With 62,000 downloads, SONYC-UST has become the benchmark dataset for urban sound classification research. But its impact extends beyond academia. New York's Department of Environmental Protection has used SONYC data to target noise enforcement, and the project's sensor-to-classification pipeline is being adapted by cities from Barcelona to Singapore. The recordings are a time capsule of a specific urban moment — and simultaneously, a template for how any city might learn to hear itself more clearly.
Percentage of recordings containing each dominant sound category across 4-hour time blocks
Noise complaints tell you someone is angry.
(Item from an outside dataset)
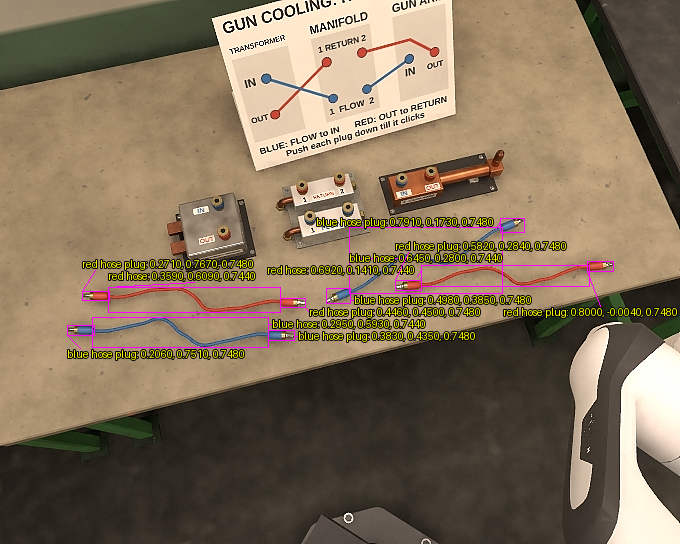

Acoustic sensors tell you what is actually happening.
dataset · 2019 · CC BY 4.0
Continuous acoustic monitoring provides evidence-based inputs for noise zoning, construction permitting, and nightlife regulations — replacing anecdotal complaints with measured data.
SONYC-UST's multilabel annotations and expert-verified subset have established the benchmark for urban audio classification, accelerating progress in environmental sound recognition.
Chronic noise exposure is linked to cardiovascular disease, sleep disruption, and cognitive impairment. This dataset enables the spatial mapping of noise burden in communities with the least political power to complain.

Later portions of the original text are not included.